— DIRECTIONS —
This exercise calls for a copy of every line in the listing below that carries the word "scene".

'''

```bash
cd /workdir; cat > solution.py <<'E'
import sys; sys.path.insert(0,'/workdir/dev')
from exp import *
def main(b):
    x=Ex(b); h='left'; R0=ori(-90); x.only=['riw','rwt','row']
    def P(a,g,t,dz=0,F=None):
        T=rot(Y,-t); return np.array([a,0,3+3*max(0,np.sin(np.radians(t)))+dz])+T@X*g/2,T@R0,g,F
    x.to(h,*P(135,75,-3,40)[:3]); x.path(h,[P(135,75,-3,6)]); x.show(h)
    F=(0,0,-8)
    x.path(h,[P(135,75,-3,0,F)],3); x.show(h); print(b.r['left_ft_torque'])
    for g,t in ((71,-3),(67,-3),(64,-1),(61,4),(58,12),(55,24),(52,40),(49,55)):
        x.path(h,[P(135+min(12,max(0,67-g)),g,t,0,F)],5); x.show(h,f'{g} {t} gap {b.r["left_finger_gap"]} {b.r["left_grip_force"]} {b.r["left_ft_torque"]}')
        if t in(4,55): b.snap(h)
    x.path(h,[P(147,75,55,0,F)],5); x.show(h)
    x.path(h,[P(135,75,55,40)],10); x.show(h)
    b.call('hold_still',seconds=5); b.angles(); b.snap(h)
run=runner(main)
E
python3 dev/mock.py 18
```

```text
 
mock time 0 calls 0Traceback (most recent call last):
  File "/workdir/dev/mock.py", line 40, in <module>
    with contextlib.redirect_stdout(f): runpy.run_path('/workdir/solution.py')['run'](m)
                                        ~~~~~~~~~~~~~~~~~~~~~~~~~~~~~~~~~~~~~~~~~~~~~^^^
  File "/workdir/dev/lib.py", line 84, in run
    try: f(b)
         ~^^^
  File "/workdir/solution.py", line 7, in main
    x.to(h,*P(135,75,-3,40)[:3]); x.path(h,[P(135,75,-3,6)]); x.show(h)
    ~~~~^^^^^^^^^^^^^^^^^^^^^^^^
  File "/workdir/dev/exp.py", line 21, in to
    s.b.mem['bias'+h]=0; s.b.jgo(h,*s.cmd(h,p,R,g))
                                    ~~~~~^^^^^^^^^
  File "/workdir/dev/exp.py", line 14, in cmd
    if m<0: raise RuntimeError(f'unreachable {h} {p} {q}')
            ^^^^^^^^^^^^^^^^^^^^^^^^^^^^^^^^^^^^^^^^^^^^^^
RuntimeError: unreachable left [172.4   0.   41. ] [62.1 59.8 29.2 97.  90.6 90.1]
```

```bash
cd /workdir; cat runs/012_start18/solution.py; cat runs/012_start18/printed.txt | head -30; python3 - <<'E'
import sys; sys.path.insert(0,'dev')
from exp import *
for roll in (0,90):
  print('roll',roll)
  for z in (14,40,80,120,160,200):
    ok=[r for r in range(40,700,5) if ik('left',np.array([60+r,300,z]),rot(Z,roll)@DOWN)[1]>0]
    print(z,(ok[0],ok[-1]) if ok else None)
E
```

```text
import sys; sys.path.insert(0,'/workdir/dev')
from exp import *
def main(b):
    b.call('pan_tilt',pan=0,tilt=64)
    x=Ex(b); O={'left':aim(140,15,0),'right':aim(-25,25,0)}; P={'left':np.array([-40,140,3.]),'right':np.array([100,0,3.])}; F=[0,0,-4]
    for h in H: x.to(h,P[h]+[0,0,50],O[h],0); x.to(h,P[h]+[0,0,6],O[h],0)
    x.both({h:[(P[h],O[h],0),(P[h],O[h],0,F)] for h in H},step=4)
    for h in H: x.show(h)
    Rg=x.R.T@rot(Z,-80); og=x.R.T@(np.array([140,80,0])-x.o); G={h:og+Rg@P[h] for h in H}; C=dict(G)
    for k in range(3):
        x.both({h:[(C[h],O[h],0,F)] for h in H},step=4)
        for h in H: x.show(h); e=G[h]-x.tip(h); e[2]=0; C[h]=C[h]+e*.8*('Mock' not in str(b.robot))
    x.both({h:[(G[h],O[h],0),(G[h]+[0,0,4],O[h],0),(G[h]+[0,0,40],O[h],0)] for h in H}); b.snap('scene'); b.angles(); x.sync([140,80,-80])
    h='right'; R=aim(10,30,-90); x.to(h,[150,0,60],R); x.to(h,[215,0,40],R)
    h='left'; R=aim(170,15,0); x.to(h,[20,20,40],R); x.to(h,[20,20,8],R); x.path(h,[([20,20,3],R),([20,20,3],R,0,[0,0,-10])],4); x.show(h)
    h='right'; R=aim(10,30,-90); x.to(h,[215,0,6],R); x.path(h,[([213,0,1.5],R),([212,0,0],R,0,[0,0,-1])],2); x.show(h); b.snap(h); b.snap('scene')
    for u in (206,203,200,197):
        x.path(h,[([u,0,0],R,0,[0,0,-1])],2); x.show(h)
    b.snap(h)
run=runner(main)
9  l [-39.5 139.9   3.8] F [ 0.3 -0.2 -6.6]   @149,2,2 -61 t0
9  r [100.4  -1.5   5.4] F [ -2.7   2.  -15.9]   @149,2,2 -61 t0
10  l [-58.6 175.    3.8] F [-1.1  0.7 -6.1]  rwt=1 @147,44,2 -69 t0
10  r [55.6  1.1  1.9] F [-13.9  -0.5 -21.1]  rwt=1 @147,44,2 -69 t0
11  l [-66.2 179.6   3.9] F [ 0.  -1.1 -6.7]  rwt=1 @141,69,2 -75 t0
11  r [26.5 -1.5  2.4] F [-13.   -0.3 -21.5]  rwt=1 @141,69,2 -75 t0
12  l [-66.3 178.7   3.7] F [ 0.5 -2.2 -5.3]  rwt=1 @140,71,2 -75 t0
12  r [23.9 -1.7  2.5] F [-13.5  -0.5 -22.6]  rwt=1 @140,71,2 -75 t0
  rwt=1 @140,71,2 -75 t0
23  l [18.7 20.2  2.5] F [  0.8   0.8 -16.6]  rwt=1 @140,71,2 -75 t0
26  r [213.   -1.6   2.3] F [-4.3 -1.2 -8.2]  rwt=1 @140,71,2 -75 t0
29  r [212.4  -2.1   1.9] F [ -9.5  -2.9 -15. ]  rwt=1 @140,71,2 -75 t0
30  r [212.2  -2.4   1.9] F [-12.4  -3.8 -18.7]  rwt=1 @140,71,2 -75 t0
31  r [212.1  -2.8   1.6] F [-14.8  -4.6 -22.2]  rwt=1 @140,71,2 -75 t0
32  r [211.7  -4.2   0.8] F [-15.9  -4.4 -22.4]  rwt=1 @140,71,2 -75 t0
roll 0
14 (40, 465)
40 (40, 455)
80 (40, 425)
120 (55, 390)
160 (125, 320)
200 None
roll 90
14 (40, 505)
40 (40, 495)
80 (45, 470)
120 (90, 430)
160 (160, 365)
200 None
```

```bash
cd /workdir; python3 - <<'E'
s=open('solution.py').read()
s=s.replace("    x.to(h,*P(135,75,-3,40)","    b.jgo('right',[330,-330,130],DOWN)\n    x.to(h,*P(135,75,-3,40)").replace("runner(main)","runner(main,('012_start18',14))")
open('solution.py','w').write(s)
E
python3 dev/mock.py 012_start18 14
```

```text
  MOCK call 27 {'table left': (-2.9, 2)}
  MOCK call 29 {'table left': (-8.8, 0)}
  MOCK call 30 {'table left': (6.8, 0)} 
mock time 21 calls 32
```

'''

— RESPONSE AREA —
    x.both({h:[(G[h],O[h],0),(G[h]+[0,0,4],O[h],0),(G[h]+[0,0,40],O[h],0)] for h in H}); b.snap('scene'); b.angles(); x.sync([140,80,-80])
    h='right'; R=aim(10,30,-90); x.to(h,[215,0,6],R); x.path(h,[([213,0,1.5],R),([212,0,0],R,0,[0,0,-1])],2); x.show(h); b.snap(h); b.snap('scene')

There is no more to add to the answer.